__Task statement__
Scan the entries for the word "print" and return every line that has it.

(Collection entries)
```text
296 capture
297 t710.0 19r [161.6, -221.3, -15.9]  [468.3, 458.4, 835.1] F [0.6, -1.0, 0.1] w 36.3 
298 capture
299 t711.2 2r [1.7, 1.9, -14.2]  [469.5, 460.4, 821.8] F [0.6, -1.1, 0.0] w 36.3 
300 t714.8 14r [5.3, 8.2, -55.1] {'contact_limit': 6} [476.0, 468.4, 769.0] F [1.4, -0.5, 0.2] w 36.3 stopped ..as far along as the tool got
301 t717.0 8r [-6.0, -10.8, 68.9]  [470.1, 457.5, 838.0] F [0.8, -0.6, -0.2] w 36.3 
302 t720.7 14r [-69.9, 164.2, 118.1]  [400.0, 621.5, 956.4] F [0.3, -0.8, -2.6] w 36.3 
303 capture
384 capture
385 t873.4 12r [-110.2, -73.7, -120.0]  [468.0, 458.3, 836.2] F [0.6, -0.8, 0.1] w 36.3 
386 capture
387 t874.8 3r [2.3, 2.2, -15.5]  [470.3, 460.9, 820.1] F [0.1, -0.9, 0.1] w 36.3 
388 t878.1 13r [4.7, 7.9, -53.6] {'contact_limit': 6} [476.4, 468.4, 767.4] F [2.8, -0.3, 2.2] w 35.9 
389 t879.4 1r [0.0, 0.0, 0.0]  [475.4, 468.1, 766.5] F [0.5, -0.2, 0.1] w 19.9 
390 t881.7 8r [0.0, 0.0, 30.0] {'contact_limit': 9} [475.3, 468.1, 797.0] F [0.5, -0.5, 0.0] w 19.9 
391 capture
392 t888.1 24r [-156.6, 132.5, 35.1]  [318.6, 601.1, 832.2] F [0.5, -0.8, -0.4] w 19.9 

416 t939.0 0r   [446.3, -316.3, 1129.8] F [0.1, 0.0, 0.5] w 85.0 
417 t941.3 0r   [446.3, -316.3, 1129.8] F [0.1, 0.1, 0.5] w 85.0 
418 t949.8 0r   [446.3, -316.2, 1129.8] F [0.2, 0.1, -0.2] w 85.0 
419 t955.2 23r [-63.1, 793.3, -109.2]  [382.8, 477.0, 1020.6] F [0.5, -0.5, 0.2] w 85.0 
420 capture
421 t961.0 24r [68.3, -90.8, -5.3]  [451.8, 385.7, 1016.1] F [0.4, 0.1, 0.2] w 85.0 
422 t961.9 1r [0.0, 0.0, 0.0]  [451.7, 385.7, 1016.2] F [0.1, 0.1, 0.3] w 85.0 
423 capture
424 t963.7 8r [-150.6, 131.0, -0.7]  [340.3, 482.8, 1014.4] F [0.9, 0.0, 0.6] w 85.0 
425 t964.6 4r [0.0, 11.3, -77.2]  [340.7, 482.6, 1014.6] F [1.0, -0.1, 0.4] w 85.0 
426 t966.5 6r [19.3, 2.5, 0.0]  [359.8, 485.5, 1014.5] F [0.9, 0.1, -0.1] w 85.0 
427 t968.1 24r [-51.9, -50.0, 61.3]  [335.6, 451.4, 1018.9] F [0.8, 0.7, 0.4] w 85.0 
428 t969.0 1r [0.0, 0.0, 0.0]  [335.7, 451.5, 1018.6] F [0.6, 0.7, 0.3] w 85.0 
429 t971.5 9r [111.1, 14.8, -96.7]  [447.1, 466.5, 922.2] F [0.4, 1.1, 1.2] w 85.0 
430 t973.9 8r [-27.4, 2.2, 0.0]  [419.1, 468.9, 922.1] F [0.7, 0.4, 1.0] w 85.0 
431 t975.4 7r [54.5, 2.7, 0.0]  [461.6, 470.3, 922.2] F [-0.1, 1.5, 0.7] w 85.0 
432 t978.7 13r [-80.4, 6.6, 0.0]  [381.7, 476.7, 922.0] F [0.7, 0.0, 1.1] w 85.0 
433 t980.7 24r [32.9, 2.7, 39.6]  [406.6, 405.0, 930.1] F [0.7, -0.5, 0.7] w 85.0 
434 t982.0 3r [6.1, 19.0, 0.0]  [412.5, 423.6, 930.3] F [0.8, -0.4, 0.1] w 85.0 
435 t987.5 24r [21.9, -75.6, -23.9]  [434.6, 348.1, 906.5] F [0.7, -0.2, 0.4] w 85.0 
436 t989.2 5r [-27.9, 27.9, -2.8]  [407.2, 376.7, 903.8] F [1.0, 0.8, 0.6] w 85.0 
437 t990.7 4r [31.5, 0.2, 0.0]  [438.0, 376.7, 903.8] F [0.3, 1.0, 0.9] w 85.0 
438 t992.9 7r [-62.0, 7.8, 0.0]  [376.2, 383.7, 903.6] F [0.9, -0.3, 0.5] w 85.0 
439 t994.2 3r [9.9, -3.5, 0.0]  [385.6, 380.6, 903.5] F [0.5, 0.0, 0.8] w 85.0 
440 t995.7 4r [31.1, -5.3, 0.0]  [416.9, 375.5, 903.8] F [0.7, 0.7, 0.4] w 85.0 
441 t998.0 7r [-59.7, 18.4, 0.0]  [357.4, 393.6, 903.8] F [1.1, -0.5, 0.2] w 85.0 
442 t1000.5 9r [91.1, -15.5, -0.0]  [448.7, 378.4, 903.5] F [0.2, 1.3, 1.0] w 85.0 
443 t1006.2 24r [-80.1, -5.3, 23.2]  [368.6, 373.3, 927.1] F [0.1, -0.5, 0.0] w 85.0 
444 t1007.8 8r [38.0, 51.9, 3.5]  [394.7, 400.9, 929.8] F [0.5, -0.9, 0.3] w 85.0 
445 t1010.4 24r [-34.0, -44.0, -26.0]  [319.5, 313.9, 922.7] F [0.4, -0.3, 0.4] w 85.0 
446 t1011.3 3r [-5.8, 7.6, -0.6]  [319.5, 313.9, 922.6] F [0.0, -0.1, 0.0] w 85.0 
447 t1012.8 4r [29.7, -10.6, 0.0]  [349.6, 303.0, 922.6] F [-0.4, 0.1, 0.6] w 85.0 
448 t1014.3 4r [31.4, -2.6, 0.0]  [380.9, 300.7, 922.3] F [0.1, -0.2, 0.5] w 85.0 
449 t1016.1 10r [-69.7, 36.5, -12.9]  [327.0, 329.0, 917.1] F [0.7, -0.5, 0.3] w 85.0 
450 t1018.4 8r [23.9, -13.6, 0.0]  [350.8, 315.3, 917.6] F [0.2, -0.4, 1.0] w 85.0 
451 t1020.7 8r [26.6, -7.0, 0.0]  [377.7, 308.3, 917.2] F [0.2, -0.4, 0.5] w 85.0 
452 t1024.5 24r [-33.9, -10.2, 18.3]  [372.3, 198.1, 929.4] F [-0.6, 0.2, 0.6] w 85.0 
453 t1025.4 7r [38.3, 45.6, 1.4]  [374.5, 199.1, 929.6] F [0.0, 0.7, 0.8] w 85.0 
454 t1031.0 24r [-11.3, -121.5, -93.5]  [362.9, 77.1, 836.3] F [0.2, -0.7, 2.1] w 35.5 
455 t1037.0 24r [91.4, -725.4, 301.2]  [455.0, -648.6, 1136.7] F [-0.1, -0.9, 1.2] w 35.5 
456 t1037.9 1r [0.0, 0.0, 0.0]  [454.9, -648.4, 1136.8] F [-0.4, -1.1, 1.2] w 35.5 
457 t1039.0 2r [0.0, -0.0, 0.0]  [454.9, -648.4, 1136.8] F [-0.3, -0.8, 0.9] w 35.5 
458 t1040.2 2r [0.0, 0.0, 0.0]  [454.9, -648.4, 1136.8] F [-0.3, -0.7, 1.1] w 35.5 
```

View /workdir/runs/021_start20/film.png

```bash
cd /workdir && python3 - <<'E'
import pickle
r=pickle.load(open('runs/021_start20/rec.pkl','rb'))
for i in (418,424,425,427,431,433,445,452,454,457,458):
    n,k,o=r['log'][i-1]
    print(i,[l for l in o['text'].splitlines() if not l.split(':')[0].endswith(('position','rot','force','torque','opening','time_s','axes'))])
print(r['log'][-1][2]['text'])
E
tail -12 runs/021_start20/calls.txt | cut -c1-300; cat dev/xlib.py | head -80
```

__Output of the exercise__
    print(i,[l for l in o['text'].splitlines() if not l.split(':')[0].endswith(('position','rot','force','torque','opening','time_s','axes'))])
print(r['log'][-1][2]['text'])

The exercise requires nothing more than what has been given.